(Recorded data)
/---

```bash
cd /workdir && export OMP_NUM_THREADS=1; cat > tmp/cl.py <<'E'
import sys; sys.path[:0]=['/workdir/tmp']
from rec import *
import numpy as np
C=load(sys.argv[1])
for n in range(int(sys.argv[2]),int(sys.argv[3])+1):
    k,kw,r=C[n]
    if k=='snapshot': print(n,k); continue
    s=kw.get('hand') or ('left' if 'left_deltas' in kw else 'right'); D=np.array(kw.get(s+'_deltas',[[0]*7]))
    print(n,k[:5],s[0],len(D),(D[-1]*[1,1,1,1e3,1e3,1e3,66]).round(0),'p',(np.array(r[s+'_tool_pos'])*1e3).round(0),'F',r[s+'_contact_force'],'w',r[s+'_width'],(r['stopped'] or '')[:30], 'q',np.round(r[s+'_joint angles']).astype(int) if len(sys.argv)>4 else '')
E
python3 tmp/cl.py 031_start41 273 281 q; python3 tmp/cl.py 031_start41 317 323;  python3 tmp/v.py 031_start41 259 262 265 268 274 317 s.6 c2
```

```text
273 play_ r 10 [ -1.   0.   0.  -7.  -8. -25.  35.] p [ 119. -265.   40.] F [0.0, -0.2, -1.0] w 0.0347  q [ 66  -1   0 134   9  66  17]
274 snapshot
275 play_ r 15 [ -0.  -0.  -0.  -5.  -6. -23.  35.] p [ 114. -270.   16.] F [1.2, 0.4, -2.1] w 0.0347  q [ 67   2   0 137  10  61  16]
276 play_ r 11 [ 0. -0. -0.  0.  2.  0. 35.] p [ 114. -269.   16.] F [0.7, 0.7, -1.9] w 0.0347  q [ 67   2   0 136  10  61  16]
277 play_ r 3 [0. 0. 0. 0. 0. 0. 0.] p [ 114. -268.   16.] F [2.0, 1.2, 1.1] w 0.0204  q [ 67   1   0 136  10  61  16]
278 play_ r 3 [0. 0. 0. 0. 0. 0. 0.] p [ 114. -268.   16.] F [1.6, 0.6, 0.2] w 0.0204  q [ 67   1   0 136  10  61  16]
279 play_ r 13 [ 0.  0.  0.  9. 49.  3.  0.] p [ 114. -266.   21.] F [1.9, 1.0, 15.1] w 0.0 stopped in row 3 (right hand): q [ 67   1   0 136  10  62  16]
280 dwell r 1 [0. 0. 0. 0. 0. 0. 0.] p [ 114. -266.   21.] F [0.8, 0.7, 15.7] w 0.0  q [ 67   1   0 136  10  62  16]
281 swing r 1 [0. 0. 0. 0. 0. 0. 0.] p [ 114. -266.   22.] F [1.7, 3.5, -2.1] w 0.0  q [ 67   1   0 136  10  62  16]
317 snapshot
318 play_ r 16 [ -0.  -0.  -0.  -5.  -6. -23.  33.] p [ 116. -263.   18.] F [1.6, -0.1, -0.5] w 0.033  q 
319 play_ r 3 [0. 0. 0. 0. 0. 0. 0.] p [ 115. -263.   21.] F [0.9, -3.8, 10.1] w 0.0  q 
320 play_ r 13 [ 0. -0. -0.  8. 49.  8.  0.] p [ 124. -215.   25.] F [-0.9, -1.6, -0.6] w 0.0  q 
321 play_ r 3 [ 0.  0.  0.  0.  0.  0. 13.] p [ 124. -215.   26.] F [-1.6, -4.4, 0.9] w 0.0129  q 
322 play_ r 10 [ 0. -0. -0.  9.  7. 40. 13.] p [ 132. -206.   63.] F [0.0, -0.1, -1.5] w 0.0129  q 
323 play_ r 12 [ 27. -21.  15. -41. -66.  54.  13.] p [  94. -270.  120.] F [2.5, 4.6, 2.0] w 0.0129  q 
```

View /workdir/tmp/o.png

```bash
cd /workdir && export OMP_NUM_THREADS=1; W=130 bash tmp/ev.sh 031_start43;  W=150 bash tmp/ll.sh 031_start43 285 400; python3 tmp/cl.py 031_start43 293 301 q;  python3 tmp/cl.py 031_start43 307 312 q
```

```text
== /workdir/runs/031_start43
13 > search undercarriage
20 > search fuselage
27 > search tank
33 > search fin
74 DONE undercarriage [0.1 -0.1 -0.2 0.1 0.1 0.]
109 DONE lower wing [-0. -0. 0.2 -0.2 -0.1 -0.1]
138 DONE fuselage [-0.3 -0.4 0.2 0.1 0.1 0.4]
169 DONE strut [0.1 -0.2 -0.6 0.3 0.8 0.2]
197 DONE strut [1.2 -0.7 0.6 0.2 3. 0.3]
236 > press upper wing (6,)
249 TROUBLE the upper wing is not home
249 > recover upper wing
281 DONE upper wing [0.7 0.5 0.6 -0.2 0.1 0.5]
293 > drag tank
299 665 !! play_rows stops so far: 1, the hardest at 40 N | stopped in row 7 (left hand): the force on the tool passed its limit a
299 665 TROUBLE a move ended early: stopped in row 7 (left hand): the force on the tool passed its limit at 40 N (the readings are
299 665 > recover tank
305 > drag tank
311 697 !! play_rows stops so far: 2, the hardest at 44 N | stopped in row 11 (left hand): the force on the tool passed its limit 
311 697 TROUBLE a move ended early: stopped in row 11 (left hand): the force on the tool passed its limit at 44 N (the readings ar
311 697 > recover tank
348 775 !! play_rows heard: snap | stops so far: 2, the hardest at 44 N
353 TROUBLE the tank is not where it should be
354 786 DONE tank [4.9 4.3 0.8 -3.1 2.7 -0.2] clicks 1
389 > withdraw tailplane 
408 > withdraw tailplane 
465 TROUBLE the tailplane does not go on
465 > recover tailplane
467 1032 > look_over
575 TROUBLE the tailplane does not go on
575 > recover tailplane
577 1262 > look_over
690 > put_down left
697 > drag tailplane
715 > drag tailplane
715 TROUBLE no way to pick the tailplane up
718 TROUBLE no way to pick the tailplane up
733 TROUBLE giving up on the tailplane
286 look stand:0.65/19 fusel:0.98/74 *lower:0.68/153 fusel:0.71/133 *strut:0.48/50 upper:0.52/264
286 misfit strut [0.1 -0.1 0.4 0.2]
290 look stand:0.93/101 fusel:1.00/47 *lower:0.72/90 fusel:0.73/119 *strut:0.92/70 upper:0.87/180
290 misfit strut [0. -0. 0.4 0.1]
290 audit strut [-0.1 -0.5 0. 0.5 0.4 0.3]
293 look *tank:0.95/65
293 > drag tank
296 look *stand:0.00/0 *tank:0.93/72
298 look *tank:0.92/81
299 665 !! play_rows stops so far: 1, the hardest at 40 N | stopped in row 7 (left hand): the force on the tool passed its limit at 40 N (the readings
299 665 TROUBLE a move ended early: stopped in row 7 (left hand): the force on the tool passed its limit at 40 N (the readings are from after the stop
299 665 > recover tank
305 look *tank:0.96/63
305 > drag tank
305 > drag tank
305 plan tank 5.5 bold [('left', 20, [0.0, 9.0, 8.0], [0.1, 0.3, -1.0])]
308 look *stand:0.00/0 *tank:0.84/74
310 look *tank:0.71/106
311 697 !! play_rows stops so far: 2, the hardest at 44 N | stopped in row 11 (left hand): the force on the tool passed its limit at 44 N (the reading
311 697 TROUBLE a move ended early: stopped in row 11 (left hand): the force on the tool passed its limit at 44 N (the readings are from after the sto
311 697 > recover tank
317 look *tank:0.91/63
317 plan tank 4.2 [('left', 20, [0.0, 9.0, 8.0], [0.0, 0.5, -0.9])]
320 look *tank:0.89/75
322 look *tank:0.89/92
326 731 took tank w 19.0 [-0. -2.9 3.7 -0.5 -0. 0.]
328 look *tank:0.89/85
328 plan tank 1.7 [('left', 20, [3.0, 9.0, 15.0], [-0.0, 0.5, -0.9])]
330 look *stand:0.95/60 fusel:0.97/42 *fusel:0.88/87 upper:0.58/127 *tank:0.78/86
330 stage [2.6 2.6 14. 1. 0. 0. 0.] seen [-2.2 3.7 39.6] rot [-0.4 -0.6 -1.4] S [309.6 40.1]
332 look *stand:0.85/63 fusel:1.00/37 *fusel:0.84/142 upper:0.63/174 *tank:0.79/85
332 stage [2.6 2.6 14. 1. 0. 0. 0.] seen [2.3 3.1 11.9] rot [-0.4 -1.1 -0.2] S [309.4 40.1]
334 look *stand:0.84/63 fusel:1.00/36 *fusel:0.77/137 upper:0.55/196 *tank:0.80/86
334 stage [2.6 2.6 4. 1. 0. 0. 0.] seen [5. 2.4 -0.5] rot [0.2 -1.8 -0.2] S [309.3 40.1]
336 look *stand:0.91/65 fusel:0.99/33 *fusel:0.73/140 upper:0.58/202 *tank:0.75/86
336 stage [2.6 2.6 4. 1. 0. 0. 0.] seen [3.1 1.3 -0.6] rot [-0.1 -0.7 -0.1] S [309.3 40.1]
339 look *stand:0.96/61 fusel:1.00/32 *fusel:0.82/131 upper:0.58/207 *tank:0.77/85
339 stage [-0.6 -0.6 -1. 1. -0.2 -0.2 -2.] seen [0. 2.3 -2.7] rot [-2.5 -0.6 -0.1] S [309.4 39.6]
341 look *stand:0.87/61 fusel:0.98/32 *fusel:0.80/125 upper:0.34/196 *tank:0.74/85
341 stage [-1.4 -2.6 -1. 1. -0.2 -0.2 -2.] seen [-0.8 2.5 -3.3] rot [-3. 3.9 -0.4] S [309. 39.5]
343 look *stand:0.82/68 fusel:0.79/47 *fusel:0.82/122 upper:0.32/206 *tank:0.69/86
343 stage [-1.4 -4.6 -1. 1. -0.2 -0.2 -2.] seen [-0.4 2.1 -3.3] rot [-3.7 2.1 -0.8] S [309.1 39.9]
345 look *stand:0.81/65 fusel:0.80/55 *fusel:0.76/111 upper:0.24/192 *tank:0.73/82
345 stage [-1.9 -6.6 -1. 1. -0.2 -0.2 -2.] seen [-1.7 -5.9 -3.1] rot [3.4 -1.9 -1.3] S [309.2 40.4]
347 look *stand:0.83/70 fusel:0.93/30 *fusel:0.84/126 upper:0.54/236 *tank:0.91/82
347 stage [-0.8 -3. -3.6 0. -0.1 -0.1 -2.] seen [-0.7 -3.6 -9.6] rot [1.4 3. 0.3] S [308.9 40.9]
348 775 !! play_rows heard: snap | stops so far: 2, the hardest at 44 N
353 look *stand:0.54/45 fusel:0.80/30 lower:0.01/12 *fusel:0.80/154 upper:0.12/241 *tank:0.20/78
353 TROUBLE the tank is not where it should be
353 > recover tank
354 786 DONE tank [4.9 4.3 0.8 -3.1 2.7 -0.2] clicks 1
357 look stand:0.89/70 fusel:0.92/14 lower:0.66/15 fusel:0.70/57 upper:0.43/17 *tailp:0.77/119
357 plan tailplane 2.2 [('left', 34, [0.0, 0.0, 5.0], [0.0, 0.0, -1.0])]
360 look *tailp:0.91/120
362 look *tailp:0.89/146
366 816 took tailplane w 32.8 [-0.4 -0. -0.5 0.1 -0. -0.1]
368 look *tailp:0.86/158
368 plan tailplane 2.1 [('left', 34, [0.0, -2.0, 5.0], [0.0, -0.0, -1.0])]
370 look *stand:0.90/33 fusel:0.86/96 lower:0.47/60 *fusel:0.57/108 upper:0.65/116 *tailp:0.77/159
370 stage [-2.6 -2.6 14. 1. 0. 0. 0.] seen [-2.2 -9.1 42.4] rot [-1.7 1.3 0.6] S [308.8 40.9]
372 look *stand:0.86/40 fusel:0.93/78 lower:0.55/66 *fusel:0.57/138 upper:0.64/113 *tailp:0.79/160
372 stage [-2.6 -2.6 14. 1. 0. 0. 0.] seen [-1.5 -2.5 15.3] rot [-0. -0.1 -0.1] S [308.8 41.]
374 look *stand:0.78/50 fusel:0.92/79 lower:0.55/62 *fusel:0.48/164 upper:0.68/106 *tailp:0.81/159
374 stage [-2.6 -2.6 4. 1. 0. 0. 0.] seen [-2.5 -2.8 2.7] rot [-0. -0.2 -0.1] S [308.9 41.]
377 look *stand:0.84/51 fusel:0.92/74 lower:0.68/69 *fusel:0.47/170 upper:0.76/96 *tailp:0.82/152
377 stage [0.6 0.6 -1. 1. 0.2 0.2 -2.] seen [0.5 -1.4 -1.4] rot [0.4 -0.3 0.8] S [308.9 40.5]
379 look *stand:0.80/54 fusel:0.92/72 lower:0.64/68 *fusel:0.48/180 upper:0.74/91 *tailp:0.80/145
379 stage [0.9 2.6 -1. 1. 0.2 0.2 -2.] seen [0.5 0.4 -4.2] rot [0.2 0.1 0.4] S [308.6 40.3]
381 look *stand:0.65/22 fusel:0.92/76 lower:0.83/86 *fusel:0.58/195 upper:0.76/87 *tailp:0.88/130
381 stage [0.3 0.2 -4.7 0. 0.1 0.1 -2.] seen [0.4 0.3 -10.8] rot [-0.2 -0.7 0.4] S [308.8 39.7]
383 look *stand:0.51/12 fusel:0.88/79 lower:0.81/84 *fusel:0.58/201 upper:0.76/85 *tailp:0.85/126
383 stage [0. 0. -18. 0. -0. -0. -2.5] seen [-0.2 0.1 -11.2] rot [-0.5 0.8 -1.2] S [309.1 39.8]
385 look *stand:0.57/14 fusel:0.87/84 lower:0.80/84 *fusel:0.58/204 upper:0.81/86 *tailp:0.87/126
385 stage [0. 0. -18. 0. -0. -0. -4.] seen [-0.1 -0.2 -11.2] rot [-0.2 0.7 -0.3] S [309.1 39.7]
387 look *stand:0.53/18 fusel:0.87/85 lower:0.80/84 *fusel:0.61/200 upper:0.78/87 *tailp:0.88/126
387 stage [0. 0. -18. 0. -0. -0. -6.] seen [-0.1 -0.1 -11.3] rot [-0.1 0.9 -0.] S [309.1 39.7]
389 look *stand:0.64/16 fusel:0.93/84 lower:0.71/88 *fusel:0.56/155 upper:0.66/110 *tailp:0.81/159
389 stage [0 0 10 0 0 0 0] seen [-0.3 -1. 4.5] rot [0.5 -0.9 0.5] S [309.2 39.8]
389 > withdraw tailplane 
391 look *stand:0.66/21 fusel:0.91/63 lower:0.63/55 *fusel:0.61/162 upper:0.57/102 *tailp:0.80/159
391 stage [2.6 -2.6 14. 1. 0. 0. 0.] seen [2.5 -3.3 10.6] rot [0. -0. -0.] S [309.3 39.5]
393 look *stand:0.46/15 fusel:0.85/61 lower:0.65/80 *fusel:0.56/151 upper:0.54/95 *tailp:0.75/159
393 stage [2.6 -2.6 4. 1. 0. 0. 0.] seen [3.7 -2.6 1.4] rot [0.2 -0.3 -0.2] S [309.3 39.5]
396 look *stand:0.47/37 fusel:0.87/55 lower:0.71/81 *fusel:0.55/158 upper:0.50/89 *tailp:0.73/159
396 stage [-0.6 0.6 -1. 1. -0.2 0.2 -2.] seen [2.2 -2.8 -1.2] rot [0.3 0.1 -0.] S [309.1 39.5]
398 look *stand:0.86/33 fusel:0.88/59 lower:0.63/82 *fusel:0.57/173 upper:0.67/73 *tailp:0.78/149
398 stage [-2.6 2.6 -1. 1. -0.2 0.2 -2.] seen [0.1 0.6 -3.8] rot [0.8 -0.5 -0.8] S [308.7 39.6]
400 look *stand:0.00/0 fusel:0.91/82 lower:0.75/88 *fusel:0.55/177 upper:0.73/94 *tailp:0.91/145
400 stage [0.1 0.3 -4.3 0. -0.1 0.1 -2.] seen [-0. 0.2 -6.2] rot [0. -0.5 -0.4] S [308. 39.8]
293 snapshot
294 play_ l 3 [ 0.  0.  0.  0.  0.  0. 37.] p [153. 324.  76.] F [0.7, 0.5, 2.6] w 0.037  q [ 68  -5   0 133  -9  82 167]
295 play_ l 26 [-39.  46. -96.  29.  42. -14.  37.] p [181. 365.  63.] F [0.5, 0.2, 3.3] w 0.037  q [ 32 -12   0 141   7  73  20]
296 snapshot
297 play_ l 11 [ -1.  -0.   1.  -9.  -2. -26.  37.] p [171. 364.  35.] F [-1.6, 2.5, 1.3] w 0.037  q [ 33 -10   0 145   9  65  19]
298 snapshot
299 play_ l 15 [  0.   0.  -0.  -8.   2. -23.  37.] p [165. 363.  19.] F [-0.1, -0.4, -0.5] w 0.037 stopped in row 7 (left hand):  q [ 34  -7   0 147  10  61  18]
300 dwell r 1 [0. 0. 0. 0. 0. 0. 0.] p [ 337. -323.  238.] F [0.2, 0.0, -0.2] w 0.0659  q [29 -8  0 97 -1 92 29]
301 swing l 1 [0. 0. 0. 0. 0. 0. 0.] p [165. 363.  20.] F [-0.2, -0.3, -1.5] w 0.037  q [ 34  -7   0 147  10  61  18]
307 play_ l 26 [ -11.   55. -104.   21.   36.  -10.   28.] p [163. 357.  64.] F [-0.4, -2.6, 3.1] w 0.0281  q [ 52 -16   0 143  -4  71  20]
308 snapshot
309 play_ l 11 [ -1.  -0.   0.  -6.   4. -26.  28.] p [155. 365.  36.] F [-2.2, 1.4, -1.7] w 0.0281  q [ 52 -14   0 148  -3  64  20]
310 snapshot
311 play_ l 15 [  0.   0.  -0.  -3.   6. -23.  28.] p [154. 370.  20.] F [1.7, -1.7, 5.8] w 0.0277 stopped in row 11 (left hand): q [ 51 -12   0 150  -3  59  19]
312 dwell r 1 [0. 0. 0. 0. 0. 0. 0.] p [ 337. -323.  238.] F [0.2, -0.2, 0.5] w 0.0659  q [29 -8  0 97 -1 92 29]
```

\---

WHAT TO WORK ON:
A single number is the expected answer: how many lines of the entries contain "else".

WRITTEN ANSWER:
2